United States v. Coronado

461 F. Supp. 2d 1209, 2006 U.S. Dist. LEXIS 83549, 2006 WL 3335559
CourtDistrict Court, S.D. California
DecidedNovember 15, 2006
Docket06cr0298 JM
StatusPublished

This text of 461 F. Supp. 2d 1209 (United States v. Coronado) is published on Counsel Stack Legal Research, covering District Court, S.D. California primary law. Counsel Stack provides free access to over 12 million legal documents including statutes, case law, regulations, and constitutions.

Bluebook
United States v. Coronado, 461 F. Supp. 2d 1209, 2006 U.S. Dist. LEXIS 83549, 2006 WL 3335559 (S.D. Cal. 2006).

Opinion

ORDER DENYING MOTION TO DISMISS INDICTMENT

MILLER, District Judge.

Defendant Rodney Adam Coronado (“Coronado”) moves to dismiss the indictment charging him with violation of 18 U.S.C. § 842(p)(2)(A), Distribution of Information Relating to Explosives, Destructive Devices and Weapons of Mass Destruction, on grounds that the statute is impermissibly overbroad and excessively vague. The Government opposes the motion. For the reasons set forth below, the court denies the motion to dismiss the indictment.

BACKGROUND

On February 15, 2006, Coronado was charged in a single count indictment with violation of 18 U.S.C. § 842(p)(2)(A), Distribution of Information Relating to Explosives, Destructive Devices and Weapons of Mass Destruction. The indictment alleges that on August 1, 2003, Coronado “did teach and demonstrate the making and use of a destructive device and did distribute by any means, information pertaining to, in whole or in part, the manufacture of a destructive device, with the intent that the teaching, demonstration, and information be used for, and in furtherance of, an activity that constitutes a federal crime of violence, to wit, arson.”

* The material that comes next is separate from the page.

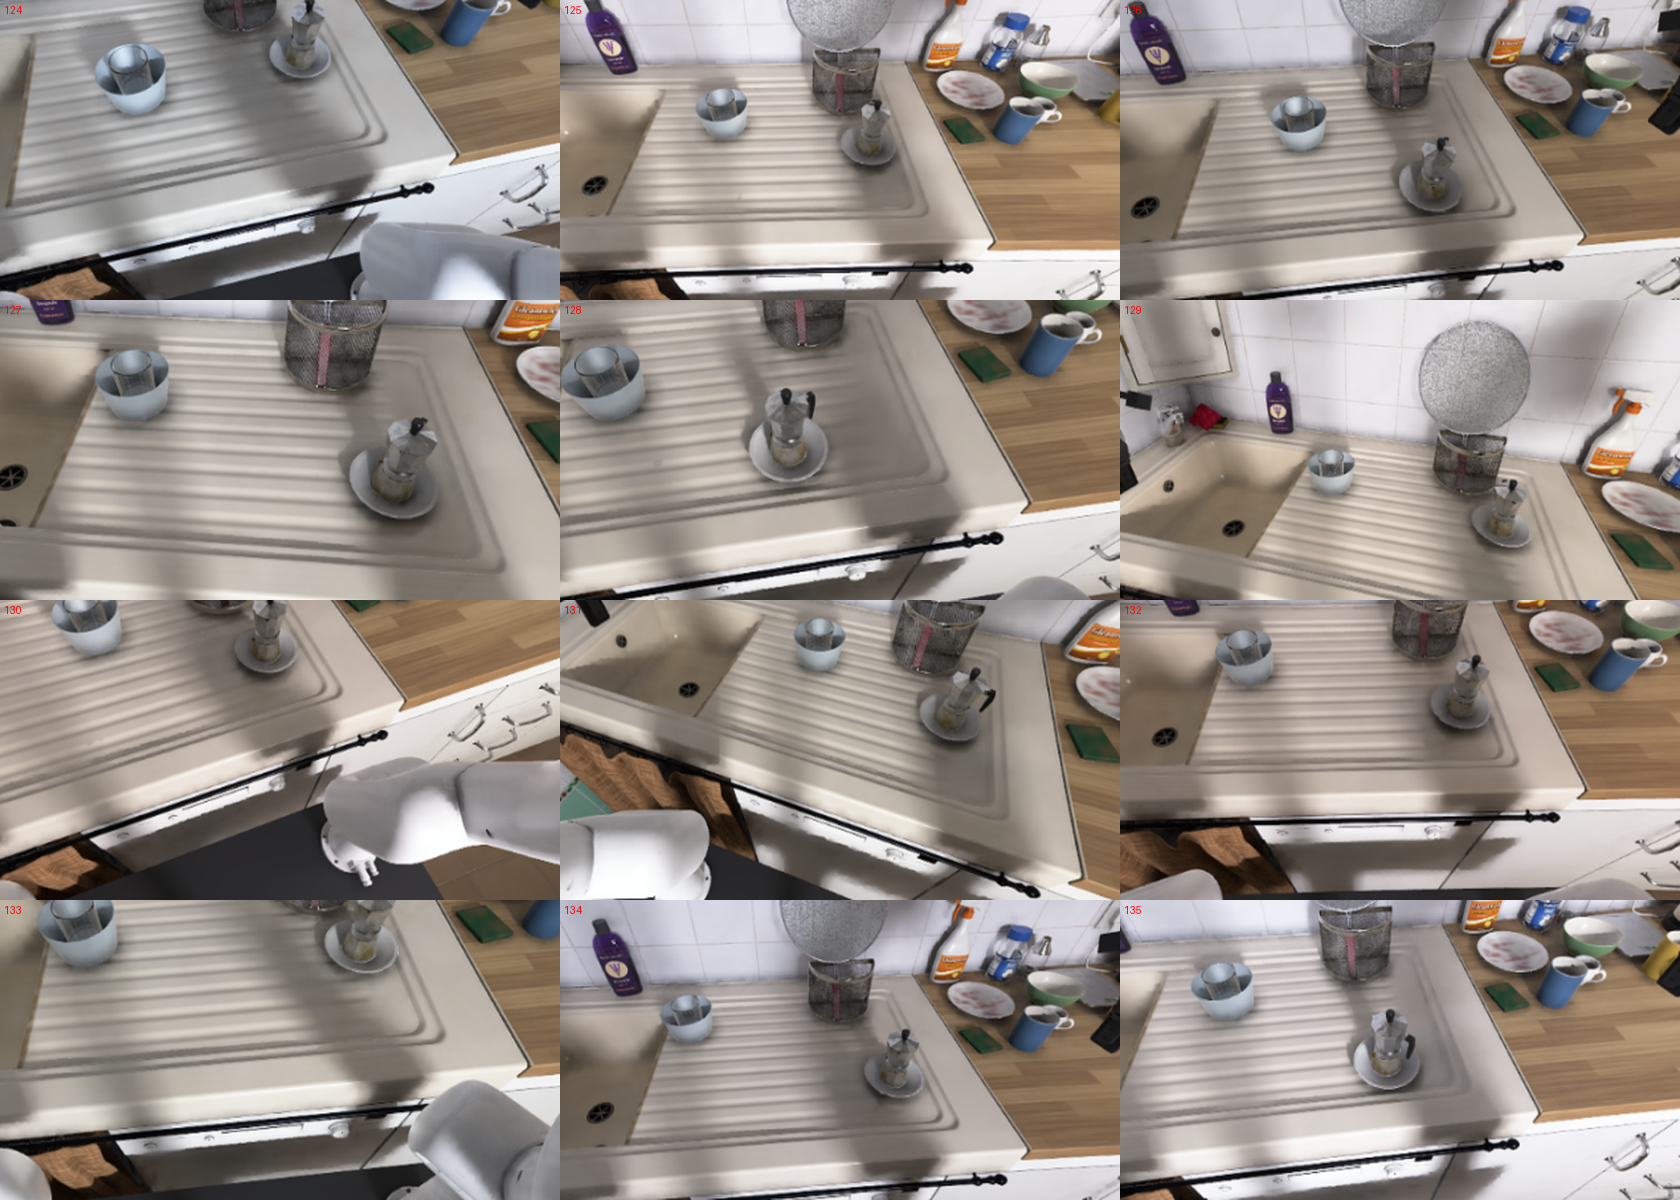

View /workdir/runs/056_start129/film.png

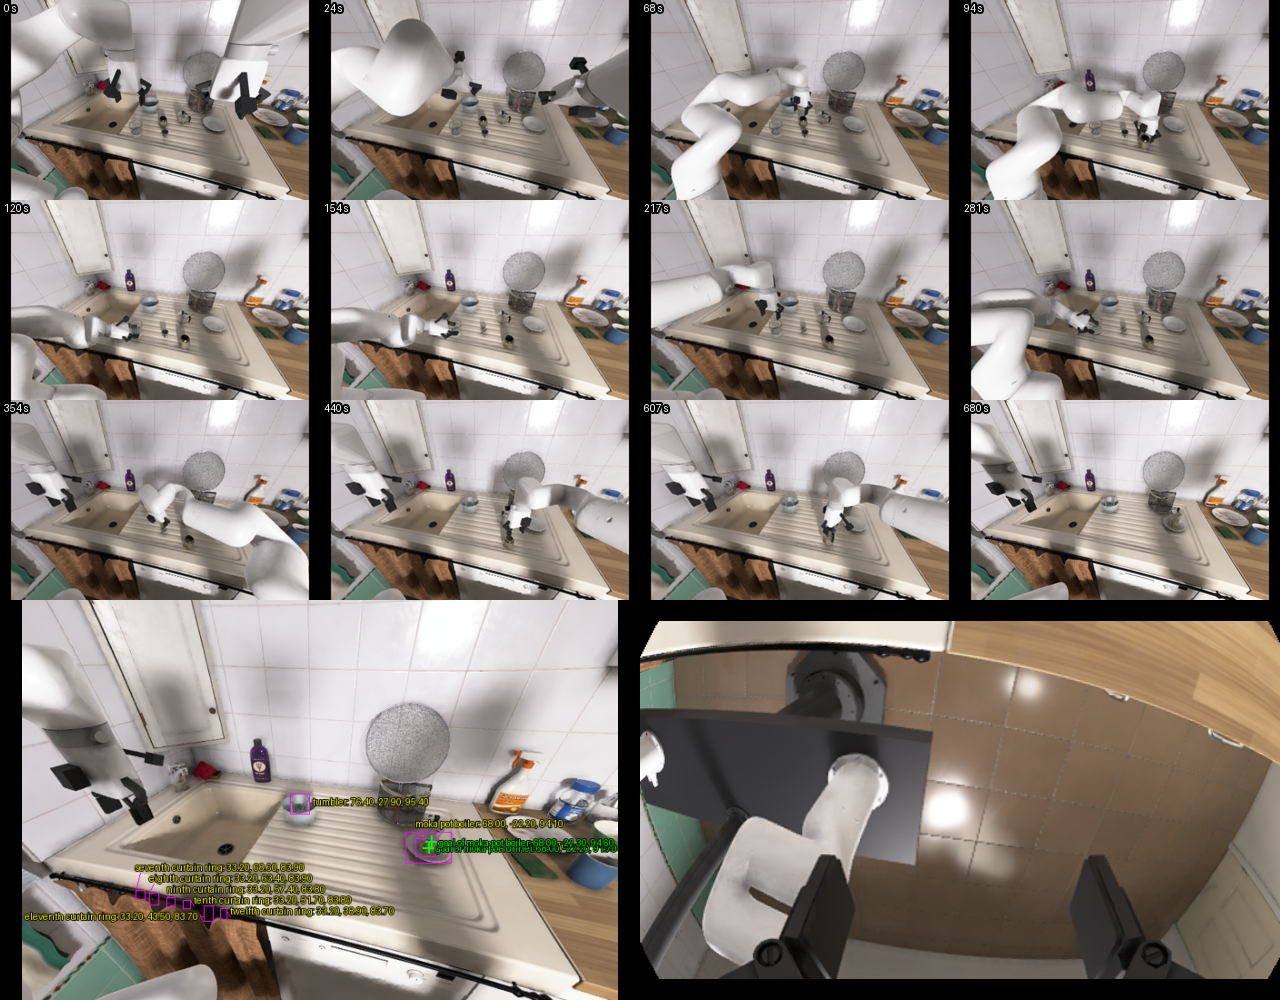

The parties identify the following events and background information. As the identified facts appear to be largely undisputed by the parties, they will be considered as true for the purpose of addressing the current motion to dismiss the indictment. Coronado is a self-characterized radical animal and environmental rights activist. In 1992 Coronado participated in an action that destroyed fur-industry research facilities involved in animal testing at Michigan State University. Coronado pled guilty and was sentenced to 57 months incarceration.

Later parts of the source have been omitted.